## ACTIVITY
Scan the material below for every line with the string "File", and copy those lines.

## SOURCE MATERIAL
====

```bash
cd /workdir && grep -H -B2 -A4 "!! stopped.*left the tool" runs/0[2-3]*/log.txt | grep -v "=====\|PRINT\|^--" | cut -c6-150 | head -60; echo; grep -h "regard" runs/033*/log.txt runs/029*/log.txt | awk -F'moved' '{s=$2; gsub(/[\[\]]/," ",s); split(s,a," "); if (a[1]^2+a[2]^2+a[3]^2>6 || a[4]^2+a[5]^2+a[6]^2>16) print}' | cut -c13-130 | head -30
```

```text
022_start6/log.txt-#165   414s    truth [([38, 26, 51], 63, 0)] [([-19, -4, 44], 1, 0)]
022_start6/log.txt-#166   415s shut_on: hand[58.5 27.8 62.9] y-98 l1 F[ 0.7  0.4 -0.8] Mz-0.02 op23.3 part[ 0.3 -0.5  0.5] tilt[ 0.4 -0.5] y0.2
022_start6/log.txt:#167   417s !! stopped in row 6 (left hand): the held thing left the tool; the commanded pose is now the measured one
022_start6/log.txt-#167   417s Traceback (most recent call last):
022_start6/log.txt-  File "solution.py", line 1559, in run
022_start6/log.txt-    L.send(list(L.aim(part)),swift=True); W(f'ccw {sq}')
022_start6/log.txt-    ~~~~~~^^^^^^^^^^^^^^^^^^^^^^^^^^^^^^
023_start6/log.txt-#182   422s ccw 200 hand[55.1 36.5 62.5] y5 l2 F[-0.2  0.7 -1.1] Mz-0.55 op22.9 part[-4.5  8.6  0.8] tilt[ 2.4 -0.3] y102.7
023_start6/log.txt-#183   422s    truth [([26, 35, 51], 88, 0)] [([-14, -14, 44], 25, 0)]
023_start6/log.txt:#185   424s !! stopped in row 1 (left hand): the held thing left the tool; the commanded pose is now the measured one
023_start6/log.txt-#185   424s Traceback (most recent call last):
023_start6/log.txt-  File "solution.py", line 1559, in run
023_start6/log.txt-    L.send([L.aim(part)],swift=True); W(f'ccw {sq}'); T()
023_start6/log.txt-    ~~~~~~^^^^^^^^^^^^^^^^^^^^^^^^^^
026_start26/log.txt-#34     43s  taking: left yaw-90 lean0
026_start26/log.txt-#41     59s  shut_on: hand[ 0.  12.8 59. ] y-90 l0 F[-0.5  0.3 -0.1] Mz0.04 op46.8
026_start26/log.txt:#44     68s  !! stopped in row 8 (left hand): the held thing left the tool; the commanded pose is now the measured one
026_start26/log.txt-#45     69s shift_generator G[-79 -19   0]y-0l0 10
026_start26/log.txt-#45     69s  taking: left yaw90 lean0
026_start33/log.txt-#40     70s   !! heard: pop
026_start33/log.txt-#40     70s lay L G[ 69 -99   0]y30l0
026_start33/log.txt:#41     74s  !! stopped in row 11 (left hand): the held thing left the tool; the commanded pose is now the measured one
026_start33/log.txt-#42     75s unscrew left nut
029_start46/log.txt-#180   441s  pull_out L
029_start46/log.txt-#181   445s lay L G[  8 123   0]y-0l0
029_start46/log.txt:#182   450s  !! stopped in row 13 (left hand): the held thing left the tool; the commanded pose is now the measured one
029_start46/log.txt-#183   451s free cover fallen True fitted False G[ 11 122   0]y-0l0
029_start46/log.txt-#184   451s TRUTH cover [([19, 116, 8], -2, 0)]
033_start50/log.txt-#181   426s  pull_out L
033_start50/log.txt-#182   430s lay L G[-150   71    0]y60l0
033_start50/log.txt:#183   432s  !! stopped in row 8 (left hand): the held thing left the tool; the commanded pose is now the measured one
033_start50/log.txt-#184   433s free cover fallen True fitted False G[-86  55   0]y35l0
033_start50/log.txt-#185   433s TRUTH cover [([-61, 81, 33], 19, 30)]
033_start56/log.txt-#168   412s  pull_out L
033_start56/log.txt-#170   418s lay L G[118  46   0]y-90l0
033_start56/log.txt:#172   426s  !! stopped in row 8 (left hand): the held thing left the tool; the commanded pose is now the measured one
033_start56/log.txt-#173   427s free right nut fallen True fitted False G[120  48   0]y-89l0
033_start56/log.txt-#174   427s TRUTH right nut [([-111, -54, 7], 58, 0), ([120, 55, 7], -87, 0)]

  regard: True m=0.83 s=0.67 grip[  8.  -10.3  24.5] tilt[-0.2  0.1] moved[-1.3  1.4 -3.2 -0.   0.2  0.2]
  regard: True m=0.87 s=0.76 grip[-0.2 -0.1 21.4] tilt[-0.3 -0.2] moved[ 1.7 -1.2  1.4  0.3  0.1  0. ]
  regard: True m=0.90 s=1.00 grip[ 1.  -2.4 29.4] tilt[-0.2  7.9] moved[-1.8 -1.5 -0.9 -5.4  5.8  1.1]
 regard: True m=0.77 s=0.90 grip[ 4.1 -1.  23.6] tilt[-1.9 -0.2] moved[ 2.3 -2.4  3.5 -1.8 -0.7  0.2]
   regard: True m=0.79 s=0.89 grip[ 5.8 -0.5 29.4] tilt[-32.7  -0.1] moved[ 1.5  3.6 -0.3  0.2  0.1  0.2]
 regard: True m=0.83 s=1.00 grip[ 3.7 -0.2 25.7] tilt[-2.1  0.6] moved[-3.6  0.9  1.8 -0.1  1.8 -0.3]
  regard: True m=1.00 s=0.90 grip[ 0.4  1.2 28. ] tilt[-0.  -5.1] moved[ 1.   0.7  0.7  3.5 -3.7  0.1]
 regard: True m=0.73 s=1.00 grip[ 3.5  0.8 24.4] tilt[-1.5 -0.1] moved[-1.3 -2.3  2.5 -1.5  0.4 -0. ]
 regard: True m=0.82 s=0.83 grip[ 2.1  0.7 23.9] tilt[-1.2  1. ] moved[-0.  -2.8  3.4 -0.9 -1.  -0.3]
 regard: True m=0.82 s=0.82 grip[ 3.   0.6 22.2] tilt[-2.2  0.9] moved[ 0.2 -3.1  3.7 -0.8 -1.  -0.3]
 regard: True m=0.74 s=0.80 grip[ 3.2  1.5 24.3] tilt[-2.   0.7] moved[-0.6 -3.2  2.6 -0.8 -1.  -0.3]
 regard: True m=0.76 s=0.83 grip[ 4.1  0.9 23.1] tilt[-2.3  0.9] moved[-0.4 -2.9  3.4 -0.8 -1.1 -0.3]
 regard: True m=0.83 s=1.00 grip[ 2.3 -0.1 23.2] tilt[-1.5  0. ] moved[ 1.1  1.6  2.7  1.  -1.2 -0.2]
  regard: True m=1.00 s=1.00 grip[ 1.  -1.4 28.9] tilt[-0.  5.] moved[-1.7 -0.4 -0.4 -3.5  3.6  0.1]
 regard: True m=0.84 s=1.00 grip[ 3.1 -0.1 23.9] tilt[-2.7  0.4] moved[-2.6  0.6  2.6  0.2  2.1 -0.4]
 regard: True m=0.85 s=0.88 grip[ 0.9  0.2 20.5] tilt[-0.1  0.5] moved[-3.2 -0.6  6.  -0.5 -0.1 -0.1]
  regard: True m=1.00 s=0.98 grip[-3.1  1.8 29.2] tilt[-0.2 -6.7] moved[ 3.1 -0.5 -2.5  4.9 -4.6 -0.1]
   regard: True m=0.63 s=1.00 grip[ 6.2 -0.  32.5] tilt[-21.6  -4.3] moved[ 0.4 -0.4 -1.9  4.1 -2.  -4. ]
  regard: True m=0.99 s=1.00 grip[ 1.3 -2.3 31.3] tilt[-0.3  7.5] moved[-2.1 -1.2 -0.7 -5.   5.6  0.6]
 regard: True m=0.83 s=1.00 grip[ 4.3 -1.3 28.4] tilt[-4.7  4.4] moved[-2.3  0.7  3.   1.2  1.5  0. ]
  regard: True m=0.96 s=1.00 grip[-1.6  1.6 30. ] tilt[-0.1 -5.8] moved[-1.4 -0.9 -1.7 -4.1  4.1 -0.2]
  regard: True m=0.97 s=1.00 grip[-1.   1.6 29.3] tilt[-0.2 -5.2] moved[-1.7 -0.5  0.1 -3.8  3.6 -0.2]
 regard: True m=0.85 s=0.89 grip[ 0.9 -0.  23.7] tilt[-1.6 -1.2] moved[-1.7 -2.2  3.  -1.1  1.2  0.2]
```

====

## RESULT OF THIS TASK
022_start6/log.txt-  File "solution.py", line 1559, in run
023_start6/log.txt-  File "solution.py", line 1559, in run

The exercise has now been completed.